The theory for right to left modulus exponential technique is very straight forward if the explanation is using a small modulus n number. For example,
$$3^{77} \bmod 11$$
In this example, we know that the remainder will be always less than 11 which the maximum remainder in this case will be 10. Hence, when we are implementing the square across right-to-left binary bits, the biggest square operation will be 10 and followed by modulus 11 & so-on
However, if we are applying this in the RSA formula. For example,
$$S^e \bmod n$$
where $n$ is the product of $p \times q$ and it can be up to 4000 over bits. Regardless of the value of $e$, using the right-to-left technique, the sub-step anyhow will involve the square of the remainder. In this case, does it mean worst case we will have 4000 bits x 4000 bits, and it will yield 8000 bits result & followed by the modulus $n$ operation. (This doesn't sound make sense to me, of course, there is also a high chance I don't 100% understand this technique)
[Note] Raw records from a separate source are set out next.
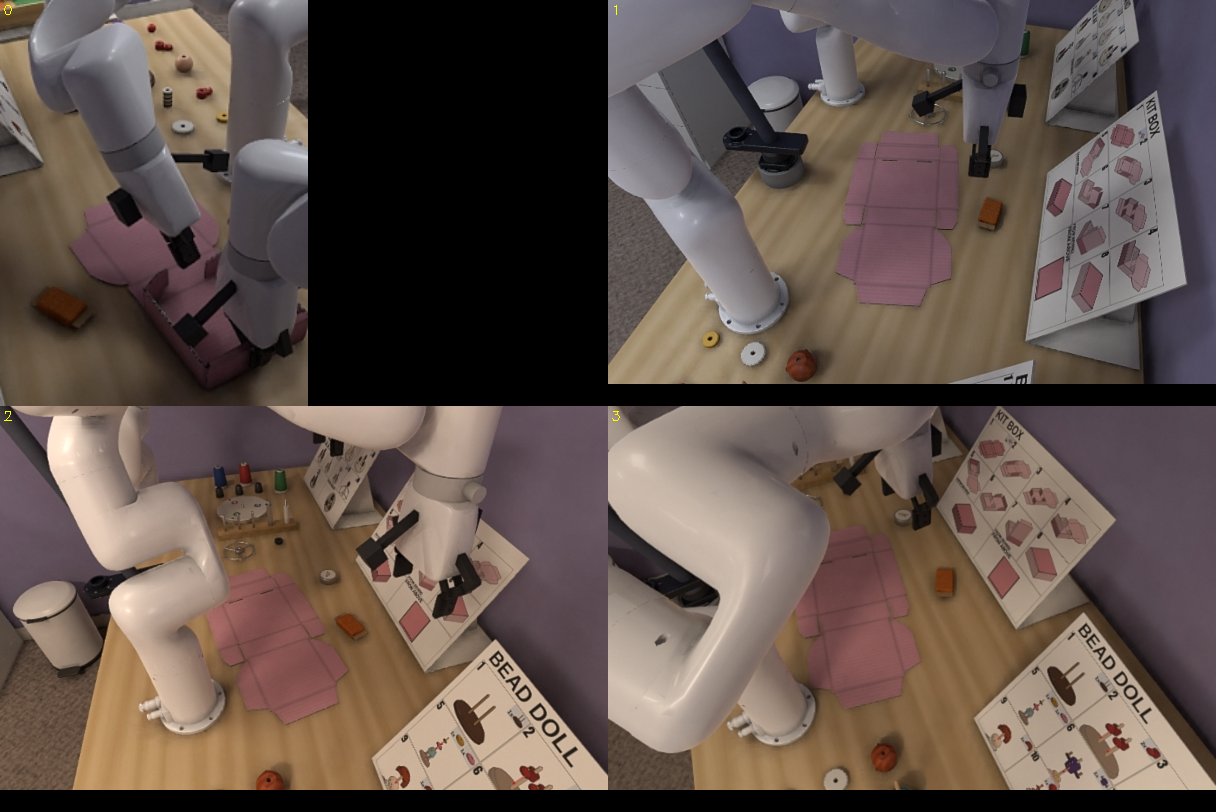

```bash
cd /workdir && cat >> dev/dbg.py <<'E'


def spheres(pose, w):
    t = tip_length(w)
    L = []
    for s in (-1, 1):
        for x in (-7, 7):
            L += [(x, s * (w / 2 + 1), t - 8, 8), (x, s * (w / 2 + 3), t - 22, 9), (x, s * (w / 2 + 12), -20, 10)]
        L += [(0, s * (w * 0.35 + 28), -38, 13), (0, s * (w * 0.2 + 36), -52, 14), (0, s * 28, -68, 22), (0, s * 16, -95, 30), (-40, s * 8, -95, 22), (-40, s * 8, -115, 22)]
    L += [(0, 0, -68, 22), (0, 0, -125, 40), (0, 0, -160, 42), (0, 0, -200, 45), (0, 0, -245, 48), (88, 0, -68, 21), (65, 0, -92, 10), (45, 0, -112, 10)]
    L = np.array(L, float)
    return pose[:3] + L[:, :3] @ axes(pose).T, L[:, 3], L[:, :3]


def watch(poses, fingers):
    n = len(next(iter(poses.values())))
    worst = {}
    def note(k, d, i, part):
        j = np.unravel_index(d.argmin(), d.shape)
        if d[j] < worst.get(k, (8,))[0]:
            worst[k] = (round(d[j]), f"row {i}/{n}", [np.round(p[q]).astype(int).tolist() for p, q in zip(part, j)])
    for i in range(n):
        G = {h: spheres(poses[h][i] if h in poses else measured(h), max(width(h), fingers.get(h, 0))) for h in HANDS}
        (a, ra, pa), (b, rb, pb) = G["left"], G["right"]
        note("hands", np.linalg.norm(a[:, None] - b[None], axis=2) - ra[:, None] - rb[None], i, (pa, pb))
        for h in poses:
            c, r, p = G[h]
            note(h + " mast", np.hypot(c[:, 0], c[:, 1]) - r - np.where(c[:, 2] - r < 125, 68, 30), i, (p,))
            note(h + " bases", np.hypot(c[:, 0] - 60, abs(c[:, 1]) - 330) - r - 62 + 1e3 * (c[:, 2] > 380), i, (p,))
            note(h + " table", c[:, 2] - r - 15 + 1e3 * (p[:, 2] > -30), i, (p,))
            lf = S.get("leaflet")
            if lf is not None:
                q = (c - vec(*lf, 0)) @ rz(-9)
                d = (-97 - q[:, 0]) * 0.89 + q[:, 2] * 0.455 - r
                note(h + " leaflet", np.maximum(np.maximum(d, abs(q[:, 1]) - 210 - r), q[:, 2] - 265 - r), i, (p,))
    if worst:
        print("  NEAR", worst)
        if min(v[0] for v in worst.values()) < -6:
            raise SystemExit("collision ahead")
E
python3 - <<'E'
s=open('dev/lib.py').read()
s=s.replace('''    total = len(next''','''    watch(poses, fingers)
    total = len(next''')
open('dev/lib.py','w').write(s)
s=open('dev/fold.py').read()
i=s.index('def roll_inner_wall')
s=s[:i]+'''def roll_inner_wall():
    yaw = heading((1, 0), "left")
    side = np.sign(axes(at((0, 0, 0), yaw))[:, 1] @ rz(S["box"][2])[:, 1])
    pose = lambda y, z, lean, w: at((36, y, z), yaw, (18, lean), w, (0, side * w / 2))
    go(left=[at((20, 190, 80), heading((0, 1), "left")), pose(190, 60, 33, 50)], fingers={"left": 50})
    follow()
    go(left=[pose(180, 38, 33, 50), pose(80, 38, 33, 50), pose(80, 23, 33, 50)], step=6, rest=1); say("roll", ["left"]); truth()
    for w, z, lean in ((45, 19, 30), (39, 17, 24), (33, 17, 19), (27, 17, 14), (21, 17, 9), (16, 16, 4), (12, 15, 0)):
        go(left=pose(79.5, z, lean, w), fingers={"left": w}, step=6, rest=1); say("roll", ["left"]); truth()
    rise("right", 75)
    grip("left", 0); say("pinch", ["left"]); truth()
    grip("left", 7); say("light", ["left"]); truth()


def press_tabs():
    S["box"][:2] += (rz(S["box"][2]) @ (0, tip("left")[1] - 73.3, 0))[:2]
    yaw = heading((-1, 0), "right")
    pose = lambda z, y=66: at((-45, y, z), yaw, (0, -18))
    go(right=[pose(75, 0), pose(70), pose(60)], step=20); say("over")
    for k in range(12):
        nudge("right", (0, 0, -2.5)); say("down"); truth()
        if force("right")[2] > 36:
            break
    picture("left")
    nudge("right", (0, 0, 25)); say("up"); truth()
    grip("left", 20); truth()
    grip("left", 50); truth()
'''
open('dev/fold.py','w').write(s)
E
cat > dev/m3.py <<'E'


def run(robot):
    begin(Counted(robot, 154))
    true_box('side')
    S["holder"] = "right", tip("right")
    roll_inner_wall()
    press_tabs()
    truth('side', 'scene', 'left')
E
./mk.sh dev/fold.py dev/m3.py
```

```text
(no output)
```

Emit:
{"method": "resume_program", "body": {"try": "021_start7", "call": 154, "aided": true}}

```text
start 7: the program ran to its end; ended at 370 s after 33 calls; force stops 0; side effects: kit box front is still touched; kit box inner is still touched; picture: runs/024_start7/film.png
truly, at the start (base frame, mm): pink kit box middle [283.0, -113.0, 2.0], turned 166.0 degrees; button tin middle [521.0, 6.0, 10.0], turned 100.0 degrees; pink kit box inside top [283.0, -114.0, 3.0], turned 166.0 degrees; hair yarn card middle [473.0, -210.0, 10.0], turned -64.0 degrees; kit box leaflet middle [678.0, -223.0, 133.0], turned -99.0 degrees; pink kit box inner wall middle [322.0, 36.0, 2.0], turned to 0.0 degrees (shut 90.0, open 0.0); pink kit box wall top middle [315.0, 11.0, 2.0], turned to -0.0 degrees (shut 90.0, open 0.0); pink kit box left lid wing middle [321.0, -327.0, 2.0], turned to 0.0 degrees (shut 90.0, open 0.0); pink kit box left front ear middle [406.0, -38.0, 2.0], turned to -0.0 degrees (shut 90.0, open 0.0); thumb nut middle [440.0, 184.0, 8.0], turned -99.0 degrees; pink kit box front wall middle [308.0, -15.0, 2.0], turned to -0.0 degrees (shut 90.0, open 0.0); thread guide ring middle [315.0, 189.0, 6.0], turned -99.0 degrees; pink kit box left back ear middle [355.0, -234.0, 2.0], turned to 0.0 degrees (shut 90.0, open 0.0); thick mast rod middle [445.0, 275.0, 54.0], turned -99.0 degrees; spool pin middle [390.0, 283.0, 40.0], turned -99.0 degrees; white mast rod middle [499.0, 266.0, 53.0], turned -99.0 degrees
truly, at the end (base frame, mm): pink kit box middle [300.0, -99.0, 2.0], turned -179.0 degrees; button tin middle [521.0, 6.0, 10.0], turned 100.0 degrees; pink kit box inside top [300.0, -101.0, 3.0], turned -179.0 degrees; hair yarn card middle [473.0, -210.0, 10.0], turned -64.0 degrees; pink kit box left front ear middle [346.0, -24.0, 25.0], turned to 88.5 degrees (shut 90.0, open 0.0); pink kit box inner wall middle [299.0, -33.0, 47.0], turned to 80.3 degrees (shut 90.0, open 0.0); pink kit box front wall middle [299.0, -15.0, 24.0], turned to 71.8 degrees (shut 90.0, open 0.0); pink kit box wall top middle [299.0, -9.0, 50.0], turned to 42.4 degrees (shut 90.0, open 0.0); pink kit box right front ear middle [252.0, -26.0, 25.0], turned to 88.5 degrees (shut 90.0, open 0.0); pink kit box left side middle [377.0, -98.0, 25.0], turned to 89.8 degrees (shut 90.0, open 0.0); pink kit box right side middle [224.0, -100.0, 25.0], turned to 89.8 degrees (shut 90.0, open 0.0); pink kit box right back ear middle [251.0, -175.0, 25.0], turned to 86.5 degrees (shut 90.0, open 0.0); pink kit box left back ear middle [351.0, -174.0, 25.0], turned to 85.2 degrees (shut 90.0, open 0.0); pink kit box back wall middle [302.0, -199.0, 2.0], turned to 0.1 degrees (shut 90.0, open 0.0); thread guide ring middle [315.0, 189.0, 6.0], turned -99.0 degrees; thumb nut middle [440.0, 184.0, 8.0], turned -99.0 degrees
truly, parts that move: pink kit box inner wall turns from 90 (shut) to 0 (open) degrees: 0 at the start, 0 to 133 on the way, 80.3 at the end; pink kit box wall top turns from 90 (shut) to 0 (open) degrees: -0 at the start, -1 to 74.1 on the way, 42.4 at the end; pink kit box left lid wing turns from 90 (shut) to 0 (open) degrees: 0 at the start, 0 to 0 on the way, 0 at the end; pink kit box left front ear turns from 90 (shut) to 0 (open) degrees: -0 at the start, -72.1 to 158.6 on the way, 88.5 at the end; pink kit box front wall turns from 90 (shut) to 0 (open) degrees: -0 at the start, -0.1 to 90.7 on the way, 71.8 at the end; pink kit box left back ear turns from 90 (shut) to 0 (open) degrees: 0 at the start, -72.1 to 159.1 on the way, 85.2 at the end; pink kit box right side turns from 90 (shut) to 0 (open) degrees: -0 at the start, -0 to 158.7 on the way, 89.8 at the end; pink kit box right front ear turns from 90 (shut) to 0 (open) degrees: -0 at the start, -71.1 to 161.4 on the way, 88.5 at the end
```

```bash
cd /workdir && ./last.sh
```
I apologize if the question sounds silly to you. But I like to get more idea of how to practically apply this technique into the real world RSA implementation. The right-to-left technique looks like only help in the big exponential side, but there is still a big modulus number portion to be resolved which I still couldn't make sense where the most internal source is more focusing on the exponential side.
Appreciate it if you can enlighten me.